L’entreprise a jusqu’au 28 septembre pour attirer des acquéreurs, date butoir fixée par le juge. Selon nos informations, le dossier a d’ores et déjà aiguisé l’appétit du serial repreneur Gaspard de Monclin. L’avocat de formation est à la tête du groupe de presse économique Overlord media, qui comprend Le Revenu, Le Nouvel Économiste, Le Journal des Entreprises et Le Monde Informatique, tous récupérés à la barre des tribunaux de commerce. Option Finance constituerait une cinquième pierre « parfaitement complémentaire » à son édifice, confie l’investisseur à l’Informé. De Monclin espère avec cette éventuelle acquisition élargir son lectorat en s’adressant à un public intéressé par la finance, mais aussi par le droit des affaires. Le patron qualifié de « terminator des médias qui remplace les journalistes par l’IA » par l’Humanité, est également séduit par le fort pôle évènementiel du groupe de 24 salariés.

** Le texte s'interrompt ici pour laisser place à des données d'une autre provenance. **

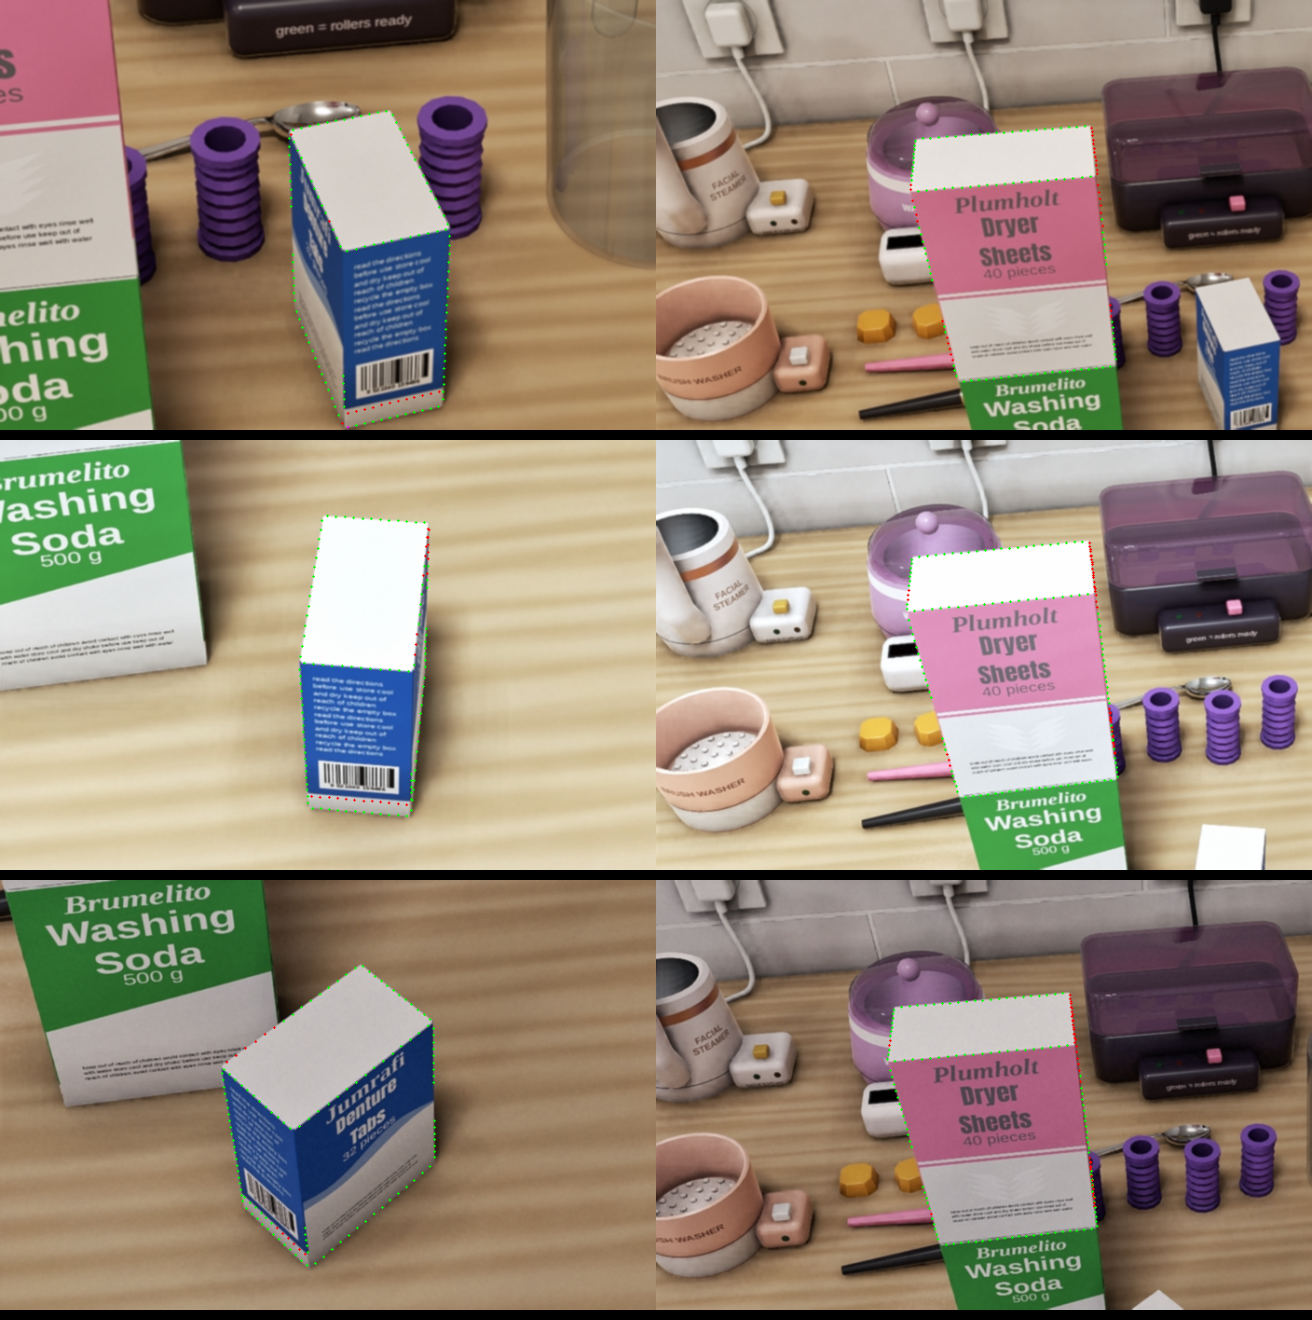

Durant des mois, Option Finance aura pourtant tout essayé pour éviter le redressement judiciaire. En fin d’année dernière, l’éditeur a d’abord vendu son agence financière, AOF, à Surperformance, et son actionnaire Infofi, structure détenue par Jean-Guillaume d’Ornano, a réalisé une augmentation de capital de 1,1 million d’euros contre un abandon de créance… Sans que cela ne suffise. C’est la fin d’une aventure de quinze ans pour le patron de presse, fils d’Anne et de Michel d’Ornano, ancien ministre du gouvernement Raymond Barre : il avait repris Option Finance auprès du banquier François Fahys en 2011, après avoir été directeur général de TV Magazine et du Particulier.

Interrogé, Jean-Guillaume d’Ornano n’a pas répondu à nos sollicitations.